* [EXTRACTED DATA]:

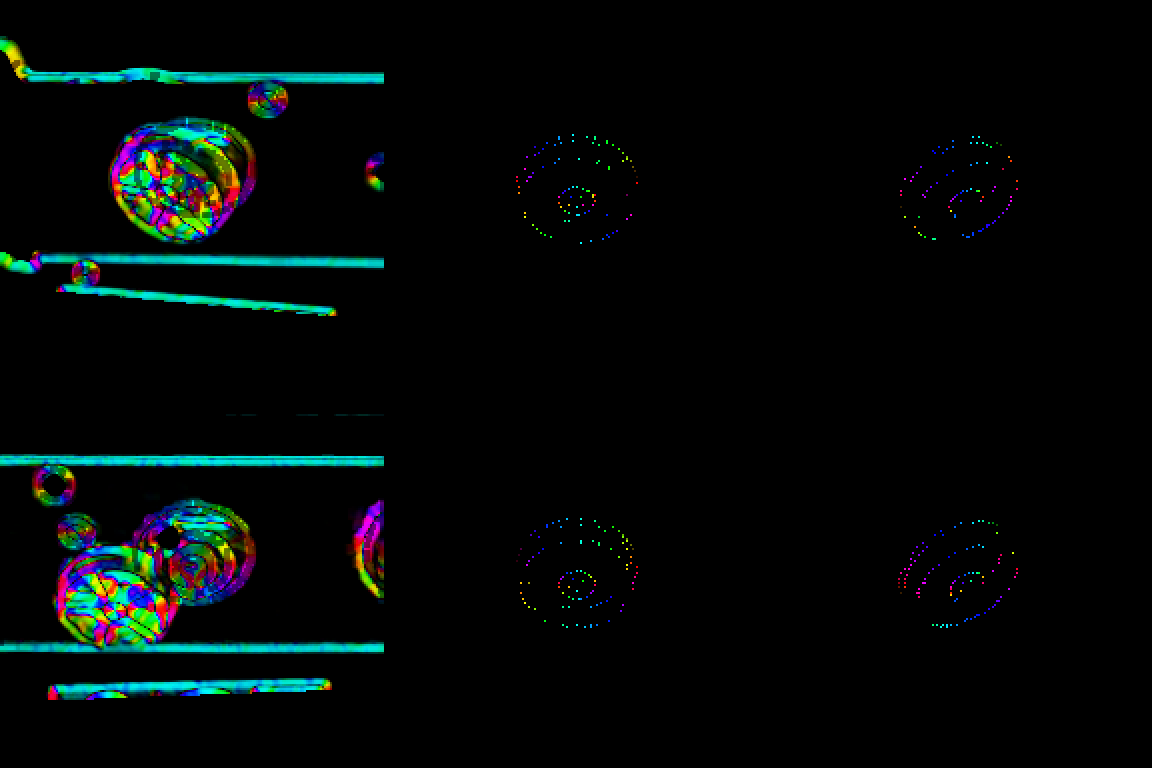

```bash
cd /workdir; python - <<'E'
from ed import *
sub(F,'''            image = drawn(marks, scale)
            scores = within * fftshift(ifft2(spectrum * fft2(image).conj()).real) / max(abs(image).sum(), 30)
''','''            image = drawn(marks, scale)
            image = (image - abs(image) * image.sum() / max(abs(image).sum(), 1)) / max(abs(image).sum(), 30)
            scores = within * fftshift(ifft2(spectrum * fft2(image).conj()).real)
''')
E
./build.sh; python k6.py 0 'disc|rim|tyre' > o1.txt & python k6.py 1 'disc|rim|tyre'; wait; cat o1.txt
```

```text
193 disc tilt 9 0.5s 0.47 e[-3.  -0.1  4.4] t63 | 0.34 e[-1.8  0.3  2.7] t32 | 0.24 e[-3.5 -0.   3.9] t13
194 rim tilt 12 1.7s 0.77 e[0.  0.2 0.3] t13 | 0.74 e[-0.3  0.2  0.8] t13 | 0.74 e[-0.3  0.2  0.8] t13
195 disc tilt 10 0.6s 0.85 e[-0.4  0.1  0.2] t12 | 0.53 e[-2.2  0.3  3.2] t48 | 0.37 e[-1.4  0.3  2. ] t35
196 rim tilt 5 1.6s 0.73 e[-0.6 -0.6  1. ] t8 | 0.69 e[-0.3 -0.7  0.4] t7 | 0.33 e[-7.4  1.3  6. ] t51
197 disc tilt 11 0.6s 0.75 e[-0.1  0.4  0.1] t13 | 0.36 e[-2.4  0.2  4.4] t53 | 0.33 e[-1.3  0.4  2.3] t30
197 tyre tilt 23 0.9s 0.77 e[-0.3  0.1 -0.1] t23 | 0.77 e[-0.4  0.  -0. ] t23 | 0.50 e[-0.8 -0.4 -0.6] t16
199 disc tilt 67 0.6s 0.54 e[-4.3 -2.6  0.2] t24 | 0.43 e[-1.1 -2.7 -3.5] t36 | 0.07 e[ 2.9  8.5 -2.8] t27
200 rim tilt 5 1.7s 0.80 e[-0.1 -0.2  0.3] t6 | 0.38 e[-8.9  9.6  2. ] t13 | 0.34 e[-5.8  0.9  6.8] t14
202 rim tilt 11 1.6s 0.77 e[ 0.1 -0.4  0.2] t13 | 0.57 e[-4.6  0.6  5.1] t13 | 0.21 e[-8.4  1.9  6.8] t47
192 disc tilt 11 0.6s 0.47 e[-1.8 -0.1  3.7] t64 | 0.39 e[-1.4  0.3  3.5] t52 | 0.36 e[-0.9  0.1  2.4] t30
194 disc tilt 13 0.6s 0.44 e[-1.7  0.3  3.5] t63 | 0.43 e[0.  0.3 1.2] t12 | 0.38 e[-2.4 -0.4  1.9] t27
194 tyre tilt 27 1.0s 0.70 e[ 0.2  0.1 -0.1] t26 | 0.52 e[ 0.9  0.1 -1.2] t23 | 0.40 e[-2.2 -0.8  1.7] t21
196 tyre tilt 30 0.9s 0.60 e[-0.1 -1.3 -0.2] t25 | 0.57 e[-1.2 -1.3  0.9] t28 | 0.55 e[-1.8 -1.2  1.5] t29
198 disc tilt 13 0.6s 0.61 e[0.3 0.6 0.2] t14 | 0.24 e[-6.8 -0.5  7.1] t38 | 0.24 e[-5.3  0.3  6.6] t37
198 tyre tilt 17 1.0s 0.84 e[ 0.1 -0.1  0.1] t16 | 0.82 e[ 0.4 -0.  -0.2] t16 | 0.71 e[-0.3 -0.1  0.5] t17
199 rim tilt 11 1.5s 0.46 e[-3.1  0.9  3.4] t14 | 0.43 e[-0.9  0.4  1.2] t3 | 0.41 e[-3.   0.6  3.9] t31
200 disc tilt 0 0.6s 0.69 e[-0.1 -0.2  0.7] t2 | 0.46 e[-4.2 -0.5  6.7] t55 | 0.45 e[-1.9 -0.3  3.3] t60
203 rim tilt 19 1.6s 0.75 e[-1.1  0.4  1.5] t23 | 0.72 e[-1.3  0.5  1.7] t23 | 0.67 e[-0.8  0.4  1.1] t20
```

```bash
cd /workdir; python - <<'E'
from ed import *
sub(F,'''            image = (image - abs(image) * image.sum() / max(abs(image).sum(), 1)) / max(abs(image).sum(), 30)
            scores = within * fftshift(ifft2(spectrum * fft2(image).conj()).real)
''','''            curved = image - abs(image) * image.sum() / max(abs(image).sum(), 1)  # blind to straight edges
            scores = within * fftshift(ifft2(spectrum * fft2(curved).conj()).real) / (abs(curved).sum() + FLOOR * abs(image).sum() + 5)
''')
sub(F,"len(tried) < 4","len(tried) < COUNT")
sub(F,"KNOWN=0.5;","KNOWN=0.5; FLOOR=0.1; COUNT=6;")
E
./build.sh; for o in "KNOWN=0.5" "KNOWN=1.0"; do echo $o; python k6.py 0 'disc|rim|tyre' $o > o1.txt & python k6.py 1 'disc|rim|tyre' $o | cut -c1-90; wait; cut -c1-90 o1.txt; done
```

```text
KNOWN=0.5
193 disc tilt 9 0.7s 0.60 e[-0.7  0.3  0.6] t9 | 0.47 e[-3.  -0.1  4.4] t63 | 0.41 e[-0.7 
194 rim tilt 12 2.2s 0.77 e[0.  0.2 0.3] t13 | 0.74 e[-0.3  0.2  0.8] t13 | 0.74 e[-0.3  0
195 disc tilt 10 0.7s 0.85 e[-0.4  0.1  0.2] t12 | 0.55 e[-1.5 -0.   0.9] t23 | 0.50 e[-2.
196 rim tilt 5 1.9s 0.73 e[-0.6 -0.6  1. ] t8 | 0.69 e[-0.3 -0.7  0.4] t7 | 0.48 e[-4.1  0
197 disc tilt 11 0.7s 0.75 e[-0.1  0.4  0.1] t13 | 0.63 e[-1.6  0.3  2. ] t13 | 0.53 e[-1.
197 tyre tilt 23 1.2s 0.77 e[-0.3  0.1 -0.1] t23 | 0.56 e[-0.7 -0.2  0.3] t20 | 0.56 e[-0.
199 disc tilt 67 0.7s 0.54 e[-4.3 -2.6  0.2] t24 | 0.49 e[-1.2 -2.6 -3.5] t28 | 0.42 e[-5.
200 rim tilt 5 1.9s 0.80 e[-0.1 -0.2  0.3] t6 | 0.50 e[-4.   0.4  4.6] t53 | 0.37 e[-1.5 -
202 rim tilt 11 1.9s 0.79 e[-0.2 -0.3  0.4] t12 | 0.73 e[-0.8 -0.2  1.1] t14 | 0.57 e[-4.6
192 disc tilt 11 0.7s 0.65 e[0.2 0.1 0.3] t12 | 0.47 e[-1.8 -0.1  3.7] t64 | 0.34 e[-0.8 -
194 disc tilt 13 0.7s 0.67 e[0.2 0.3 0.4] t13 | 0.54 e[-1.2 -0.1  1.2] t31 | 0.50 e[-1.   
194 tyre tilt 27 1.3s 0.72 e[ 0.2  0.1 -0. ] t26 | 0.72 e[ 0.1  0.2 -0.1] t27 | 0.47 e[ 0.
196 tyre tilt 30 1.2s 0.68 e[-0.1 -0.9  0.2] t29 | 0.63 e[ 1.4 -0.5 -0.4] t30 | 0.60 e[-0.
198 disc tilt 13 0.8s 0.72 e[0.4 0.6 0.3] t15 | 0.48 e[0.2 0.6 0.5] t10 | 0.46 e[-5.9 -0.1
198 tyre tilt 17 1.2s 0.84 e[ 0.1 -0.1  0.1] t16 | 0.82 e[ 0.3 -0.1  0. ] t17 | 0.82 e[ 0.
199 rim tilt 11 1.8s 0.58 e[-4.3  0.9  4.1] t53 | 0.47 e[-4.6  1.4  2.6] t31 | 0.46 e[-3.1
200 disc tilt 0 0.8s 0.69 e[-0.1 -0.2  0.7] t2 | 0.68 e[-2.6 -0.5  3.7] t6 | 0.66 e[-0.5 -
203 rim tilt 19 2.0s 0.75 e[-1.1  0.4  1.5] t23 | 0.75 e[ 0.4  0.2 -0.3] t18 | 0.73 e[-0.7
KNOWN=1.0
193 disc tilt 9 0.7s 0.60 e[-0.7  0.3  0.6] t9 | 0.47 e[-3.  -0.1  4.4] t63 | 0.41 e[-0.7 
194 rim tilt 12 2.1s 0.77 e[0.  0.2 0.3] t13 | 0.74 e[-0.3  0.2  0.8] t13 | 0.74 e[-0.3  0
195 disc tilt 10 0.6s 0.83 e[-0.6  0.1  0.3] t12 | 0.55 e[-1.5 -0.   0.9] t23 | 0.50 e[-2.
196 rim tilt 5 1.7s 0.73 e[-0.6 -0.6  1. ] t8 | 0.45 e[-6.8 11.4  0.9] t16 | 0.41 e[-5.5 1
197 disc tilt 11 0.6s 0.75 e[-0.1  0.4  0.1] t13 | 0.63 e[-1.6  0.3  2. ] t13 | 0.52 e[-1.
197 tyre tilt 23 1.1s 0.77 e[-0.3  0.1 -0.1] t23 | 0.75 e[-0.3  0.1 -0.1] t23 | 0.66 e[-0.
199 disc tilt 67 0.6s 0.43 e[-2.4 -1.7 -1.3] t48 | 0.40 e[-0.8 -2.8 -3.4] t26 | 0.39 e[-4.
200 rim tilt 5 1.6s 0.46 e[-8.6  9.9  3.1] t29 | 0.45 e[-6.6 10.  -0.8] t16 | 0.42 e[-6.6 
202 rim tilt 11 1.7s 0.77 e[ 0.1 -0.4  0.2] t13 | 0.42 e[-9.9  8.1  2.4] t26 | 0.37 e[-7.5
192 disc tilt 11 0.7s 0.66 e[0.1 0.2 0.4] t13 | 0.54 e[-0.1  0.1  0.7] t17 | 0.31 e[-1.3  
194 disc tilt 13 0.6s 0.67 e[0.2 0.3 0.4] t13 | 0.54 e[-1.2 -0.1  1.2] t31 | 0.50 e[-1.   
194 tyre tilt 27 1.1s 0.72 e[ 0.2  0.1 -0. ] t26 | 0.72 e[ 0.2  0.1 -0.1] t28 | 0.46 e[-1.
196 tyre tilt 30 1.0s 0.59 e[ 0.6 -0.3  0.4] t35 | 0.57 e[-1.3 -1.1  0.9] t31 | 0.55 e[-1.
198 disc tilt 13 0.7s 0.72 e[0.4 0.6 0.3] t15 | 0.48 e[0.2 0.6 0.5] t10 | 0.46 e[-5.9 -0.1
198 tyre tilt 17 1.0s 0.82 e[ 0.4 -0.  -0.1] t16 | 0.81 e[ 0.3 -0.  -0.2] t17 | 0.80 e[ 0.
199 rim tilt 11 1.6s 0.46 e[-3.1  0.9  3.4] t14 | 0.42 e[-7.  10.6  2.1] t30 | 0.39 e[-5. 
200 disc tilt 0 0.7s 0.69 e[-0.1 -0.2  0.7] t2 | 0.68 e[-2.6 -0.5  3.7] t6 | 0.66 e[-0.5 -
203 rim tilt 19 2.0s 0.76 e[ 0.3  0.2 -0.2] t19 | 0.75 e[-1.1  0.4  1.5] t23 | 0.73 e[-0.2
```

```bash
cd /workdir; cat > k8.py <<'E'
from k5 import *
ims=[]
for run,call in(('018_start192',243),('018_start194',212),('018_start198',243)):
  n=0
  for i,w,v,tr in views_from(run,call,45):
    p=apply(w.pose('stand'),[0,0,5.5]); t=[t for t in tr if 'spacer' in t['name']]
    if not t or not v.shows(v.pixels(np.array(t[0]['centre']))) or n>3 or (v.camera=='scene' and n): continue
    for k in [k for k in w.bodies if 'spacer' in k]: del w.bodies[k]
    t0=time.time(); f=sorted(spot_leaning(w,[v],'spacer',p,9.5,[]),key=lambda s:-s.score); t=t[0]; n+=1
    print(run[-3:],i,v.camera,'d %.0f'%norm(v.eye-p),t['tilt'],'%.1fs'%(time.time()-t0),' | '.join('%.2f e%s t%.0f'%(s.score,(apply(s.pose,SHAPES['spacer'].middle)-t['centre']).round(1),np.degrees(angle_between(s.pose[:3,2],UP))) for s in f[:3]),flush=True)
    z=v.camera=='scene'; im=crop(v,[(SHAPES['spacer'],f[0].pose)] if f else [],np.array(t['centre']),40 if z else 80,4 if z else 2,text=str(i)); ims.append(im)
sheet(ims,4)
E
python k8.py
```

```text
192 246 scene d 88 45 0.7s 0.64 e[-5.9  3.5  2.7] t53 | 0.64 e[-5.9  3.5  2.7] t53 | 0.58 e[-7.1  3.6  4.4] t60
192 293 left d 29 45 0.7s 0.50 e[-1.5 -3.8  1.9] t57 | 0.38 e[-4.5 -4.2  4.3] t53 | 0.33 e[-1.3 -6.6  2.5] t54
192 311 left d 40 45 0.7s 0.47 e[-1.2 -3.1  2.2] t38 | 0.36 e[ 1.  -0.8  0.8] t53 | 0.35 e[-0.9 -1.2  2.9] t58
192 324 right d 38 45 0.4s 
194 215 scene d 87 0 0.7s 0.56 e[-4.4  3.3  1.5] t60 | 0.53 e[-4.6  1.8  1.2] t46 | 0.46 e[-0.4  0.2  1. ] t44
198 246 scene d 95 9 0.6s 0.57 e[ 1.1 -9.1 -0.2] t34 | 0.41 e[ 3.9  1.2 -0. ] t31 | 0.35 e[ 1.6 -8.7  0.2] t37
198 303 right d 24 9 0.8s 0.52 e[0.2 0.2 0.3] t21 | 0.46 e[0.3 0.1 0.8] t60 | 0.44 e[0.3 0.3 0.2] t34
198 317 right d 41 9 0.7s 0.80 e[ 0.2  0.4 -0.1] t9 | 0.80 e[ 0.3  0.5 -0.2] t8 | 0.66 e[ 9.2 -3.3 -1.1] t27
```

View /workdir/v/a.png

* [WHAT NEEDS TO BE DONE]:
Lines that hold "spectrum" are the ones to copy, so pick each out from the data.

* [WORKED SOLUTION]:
            scores = within * fftshift(ifft2(spectrum * fft2(image).conj()).real) / max(abs(image).sum(), 30)
            scores = within * fftshift(ifft2(spectrum * fft2(image).conj()).real)
            scores = within * fftshift(ifft2(spectrum * fft2(image).conj()).real)
            scores = within * fftshift(ifft2(spectrum * fft2(curved).conj()).real) / (abs(curved).sum() + FLOOR * abs(image).sum() + 5)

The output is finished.